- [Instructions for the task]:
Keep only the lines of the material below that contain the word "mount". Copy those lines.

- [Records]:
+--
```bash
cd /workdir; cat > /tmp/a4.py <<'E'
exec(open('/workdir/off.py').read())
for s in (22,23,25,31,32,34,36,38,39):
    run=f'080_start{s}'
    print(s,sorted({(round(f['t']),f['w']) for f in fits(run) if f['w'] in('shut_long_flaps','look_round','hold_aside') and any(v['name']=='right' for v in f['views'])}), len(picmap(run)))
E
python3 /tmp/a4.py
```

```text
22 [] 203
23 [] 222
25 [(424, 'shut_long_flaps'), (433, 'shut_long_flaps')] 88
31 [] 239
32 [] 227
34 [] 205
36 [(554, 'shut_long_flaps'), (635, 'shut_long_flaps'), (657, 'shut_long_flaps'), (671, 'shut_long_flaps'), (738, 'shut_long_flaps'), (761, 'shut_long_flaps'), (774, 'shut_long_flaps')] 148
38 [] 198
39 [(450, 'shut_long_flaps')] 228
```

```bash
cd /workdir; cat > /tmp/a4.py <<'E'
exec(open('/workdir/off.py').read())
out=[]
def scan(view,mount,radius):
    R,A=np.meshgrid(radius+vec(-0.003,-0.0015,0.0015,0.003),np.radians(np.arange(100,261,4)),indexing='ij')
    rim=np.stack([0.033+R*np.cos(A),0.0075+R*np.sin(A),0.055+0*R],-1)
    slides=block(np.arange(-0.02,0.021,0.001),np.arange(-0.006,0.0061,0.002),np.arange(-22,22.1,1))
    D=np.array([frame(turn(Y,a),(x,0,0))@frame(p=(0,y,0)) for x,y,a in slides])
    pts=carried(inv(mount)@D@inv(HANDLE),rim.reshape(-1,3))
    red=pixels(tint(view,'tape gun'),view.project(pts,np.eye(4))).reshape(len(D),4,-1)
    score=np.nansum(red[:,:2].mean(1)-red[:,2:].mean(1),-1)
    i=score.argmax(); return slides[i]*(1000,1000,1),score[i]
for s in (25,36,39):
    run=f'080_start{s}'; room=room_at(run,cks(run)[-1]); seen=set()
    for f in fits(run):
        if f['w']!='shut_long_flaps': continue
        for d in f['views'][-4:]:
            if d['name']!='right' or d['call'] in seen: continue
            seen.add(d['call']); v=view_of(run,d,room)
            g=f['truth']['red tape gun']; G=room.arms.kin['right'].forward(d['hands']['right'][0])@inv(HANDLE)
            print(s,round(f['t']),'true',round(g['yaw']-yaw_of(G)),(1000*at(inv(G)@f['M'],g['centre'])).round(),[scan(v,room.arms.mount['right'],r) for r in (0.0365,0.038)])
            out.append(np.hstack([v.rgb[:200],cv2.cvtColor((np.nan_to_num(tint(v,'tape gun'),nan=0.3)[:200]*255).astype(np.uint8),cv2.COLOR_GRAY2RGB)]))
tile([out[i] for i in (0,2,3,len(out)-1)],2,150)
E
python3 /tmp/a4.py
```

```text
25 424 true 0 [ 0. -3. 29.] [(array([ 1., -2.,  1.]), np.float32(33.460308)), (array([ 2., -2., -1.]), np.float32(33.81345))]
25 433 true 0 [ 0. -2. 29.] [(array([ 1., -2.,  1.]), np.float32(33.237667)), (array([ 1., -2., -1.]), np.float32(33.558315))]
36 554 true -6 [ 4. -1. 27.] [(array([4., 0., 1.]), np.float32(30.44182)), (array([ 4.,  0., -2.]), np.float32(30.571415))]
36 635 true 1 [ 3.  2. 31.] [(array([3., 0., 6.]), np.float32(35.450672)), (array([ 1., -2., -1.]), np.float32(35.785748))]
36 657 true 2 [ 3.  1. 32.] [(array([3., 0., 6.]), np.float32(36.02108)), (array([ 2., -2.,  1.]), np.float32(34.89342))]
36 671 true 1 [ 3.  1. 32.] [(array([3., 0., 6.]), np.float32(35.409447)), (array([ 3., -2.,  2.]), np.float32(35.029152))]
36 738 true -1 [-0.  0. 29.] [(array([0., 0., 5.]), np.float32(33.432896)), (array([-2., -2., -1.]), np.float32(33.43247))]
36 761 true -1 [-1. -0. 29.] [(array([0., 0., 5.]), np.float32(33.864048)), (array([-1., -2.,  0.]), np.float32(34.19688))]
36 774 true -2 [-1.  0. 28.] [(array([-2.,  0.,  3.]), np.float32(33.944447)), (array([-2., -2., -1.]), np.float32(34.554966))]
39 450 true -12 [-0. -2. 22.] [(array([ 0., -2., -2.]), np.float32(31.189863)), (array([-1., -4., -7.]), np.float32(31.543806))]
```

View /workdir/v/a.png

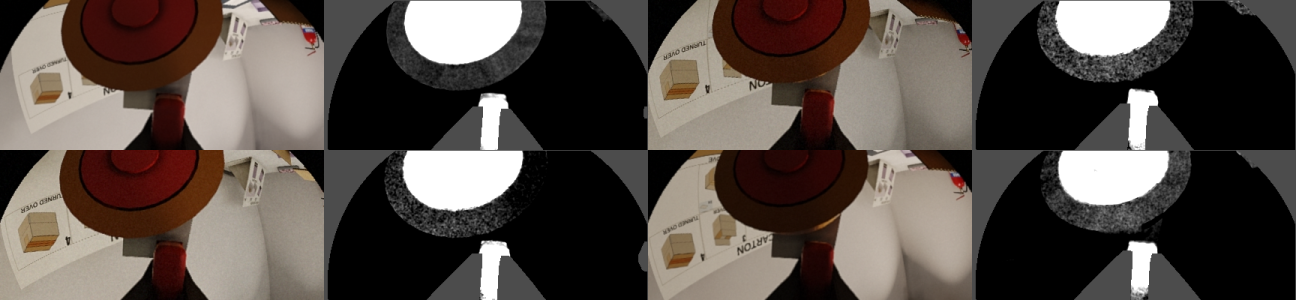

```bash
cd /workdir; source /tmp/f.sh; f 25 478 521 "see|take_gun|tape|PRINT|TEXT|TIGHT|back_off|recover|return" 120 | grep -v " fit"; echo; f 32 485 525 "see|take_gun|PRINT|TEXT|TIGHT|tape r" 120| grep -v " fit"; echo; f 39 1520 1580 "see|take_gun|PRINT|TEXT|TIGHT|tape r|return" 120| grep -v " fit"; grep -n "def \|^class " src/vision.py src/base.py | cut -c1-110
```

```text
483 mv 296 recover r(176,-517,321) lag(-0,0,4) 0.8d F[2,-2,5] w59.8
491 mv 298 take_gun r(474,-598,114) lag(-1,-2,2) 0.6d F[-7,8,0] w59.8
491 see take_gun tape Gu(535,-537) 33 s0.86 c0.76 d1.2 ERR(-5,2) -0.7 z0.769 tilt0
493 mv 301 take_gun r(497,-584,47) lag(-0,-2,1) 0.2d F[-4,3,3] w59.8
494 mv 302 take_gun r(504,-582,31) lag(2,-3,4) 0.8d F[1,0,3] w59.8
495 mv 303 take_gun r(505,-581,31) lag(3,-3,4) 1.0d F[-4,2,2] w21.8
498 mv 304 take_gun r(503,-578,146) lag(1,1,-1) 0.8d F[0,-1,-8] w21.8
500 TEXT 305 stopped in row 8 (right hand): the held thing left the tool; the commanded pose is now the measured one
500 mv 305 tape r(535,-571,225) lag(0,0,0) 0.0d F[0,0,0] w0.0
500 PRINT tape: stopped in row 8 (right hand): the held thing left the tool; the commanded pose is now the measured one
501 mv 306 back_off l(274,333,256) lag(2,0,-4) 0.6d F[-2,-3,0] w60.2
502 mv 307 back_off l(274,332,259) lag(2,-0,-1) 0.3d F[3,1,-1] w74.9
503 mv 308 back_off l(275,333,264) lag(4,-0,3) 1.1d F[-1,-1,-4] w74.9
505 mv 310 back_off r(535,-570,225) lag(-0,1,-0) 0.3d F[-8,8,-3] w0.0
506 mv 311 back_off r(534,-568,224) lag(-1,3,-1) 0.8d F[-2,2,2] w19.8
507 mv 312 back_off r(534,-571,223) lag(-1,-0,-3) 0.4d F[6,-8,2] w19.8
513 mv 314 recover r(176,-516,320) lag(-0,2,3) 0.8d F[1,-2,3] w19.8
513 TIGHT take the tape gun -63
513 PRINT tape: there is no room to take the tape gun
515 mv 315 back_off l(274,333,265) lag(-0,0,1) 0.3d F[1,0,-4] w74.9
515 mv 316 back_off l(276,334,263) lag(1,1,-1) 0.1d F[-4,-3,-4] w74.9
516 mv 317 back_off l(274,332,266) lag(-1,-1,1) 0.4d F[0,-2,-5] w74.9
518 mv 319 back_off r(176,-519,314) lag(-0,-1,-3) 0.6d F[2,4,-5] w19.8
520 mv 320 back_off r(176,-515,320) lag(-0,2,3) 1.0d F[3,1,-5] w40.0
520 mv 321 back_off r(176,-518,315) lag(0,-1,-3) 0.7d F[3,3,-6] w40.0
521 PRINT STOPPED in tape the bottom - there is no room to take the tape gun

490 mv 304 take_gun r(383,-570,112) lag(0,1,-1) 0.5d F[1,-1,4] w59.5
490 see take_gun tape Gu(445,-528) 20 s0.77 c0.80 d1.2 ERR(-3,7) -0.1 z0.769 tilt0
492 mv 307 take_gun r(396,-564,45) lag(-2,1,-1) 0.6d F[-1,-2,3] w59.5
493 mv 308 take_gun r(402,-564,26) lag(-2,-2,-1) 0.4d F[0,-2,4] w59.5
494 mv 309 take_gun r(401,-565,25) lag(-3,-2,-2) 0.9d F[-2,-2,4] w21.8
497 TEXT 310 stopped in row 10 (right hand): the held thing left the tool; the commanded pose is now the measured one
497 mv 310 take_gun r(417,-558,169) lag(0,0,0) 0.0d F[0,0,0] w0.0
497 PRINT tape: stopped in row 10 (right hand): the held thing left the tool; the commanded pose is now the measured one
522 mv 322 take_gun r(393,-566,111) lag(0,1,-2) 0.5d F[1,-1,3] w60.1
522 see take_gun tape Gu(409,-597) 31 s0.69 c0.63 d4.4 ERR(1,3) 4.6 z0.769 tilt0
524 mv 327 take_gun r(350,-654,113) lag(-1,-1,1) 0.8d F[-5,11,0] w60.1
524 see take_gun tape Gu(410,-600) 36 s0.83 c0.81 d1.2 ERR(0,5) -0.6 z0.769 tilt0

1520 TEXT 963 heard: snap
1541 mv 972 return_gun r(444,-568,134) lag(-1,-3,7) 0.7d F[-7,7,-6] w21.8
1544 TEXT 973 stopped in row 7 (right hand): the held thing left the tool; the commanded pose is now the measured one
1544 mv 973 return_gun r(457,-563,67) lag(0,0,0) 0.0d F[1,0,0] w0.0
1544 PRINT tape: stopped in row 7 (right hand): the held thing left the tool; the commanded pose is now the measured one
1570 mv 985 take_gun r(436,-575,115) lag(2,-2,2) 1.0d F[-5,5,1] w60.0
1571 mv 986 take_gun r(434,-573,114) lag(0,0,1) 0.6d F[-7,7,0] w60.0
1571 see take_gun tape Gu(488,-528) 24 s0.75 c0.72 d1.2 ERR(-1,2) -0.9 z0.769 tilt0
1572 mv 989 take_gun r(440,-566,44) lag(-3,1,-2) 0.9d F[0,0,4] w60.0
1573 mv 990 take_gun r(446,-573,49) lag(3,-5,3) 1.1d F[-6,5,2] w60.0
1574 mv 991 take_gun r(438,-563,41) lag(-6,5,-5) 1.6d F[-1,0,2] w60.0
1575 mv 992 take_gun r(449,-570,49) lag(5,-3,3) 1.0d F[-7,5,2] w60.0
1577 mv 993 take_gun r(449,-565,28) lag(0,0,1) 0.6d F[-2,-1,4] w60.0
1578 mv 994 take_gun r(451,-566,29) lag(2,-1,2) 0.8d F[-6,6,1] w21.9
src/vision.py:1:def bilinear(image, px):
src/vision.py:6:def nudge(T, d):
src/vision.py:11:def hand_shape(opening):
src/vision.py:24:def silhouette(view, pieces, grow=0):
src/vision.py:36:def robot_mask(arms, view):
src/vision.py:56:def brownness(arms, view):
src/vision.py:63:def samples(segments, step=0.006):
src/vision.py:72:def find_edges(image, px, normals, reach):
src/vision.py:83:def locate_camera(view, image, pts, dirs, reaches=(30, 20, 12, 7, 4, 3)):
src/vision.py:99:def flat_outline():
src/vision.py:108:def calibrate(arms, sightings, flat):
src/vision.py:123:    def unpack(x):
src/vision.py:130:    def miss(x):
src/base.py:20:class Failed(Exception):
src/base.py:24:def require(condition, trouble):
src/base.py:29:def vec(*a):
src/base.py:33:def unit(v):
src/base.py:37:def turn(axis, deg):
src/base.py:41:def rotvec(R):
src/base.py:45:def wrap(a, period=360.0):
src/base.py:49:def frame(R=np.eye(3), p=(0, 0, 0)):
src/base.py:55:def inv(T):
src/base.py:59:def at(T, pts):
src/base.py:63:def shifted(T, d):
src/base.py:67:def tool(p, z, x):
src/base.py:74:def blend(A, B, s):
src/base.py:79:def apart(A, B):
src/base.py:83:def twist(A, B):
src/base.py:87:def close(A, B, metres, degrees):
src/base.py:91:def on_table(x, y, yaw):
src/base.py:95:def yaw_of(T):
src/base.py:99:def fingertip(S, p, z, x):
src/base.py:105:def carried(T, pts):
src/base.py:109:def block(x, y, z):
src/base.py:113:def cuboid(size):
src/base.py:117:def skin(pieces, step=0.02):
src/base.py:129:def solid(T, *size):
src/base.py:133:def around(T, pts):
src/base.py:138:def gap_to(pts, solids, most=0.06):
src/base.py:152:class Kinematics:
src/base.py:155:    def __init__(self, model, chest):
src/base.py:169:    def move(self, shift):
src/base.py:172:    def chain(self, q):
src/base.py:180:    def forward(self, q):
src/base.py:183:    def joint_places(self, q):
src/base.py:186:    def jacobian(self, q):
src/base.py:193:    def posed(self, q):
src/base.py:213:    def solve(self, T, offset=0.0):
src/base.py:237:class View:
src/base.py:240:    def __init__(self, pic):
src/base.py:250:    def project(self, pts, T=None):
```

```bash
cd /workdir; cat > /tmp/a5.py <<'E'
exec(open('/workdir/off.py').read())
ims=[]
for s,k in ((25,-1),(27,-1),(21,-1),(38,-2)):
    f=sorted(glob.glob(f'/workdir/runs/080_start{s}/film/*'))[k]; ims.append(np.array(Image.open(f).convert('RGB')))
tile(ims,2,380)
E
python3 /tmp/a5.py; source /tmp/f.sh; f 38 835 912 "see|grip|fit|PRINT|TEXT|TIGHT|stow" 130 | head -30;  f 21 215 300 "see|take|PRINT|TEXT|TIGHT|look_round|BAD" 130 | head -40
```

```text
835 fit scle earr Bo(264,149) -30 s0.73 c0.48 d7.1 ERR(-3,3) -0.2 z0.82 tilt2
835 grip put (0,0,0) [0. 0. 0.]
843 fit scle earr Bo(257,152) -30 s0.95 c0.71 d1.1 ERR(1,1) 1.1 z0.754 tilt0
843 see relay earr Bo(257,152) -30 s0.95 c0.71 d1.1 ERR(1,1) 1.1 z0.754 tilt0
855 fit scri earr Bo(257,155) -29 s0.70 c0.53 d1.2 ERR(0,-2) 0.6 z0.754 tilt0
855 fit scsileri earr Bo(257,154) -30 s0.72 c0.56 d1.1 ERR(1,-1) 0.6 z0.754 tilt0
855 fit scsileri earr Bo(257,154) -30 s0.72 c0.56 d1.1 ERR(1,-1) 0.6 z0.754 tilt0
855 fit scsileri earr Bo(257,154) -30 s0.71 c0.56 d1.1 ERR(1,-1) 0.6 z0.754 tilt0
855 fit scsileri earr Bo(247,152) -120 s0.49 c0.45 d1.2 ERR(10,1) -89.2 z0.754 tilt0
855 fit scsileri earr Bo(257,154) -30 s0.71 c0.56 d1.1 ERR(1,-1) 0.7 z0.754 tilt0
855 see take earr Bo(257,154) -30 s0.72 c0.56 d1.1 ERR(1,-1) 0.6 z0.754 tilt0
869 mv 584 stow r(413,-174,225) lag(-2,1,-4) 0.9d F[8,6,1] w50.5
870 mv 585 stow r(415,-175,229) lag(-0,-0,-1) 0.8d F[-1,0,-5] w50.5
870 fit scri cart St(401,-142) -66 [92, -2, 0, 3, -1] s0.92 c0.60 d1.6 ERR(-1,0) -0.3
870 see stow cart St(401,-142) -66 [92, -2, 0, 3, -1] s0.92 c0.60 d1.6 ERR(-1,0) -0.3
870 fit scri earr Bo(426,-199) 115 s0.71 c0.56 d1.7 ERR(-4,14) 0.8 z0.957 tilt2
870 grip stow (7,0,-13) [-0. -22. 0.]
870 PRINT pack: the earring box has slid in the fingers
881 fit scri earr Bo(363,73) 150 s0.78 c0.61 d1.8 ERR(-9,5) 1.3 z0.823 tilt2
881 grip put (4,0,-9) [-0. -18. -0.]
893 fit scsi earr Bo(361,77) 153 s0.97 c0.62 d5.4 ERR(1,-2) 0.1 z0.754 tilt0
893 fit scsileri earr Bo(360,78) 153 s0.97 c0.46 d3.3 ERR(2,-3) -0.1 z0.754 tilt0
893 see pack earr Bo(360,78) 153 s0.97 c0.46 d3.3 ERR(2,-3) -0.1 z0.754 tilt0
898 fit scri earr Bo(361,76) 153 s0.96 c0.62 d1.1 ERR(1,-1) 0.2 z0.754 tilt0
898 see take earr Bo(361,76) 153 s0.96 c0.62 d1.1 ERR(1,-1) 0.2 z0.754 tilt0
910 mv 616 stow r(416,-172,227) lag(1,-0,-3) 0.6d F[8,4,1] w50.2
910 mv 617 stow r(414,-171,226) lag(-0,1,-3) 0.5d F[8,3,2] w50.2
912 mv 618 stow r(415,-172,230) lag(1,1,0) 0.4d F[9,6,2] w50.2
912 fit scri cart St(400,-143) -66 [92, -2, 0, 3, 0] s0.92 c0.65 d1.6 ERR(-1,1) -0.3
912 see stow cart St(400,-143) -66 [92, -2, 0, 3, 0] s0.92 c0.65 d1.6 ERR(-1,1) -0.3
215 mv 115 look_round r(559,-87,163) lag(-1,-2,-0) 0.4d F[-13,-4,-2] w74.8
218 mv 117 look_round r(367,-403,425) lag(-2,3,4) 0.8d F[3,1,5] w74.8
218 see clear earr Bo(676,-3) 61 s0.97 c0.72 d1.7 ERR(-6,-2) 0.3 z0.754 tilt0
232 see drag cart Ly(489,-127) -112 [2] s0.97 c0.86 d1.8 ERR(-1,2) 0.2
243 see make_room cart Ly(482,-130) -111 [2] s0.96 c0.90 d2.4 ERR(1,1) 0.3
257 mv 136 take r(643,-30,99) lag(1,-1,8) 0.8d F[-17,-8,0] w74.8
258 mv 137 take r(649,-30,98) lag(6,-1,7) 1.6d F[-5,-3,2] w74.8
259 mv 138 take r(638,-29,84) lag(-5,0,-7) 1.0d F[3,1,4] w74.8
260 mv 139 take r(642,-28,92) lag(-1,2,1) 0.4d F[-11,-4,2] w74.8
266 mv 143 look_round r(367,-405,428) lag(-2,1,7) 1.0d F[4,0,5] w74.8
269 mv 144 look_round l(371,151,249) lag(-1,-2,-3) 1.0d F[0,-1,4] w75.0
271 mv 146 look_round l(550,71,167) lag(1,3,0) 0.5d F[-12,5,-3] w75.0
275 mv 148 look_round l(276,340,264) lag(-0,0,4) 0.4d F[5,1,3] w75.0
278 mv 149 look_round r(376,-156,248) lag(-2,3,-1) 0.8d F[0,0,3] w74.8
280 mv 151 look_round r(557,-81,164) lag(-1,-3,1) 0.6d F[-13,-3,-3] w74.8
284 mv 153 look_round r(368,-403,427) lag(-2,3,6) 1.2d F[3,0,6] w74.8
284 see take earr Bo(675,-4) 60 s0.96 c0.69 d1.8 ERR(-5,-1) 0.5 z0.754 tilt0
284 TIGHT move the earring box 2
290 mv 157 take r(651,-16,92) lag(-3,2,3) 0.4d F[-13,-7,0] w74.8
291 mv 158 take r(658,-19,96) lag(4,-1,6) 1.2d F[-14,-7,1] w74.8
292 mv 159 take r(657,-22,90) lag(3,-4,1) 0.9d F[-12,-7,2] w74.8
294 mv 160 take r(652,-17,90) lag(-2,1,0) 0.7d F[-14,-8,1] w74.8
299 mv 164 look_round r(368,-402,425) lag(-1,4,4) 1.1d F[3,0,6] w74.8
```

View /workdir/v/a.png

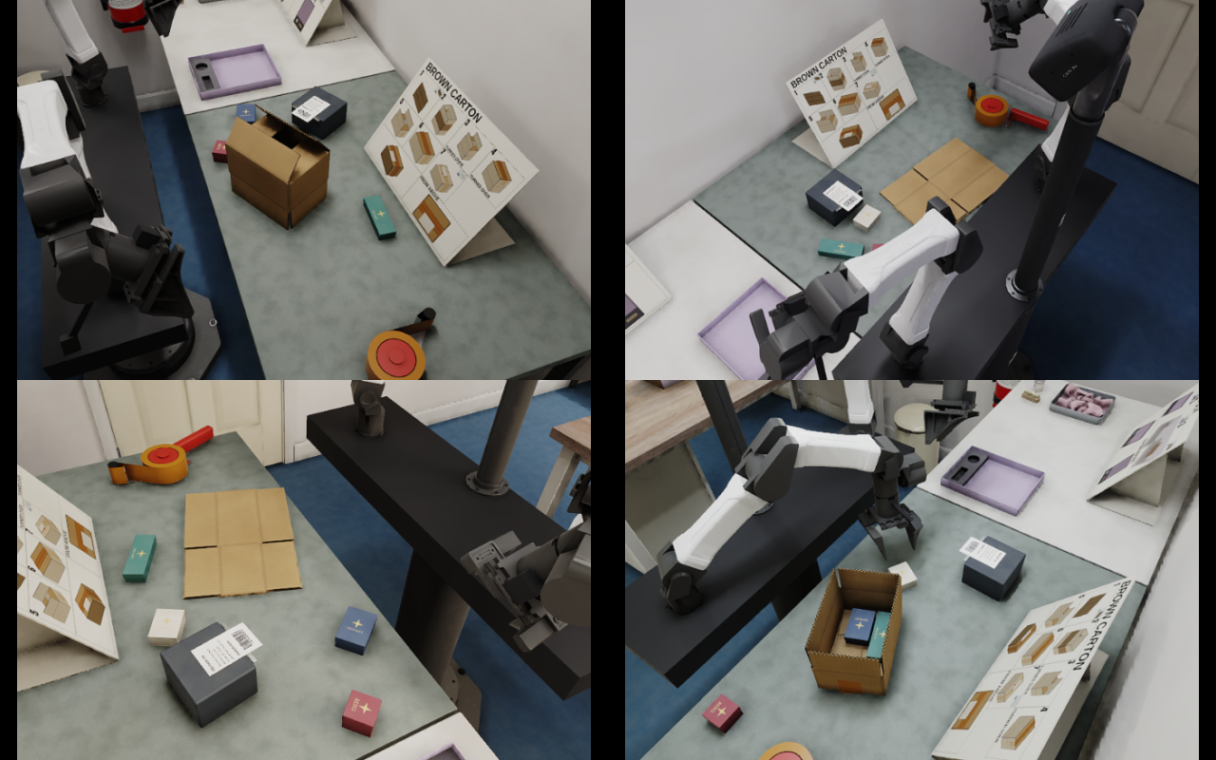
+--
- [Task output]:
def scan(view,mount,radius):
    pts=carried(inv(mount)@D@inv(HANDLE),rim.reshape(-1,3))
            print(s,round(f['t']),'true',round(g['yaw']-yaw_of(G)),(1000*at(inv(G)@f['M'],g['centre'])).round(),[scan(v,room.arms.mount['right'],r) for r in (0.0365,0.038)])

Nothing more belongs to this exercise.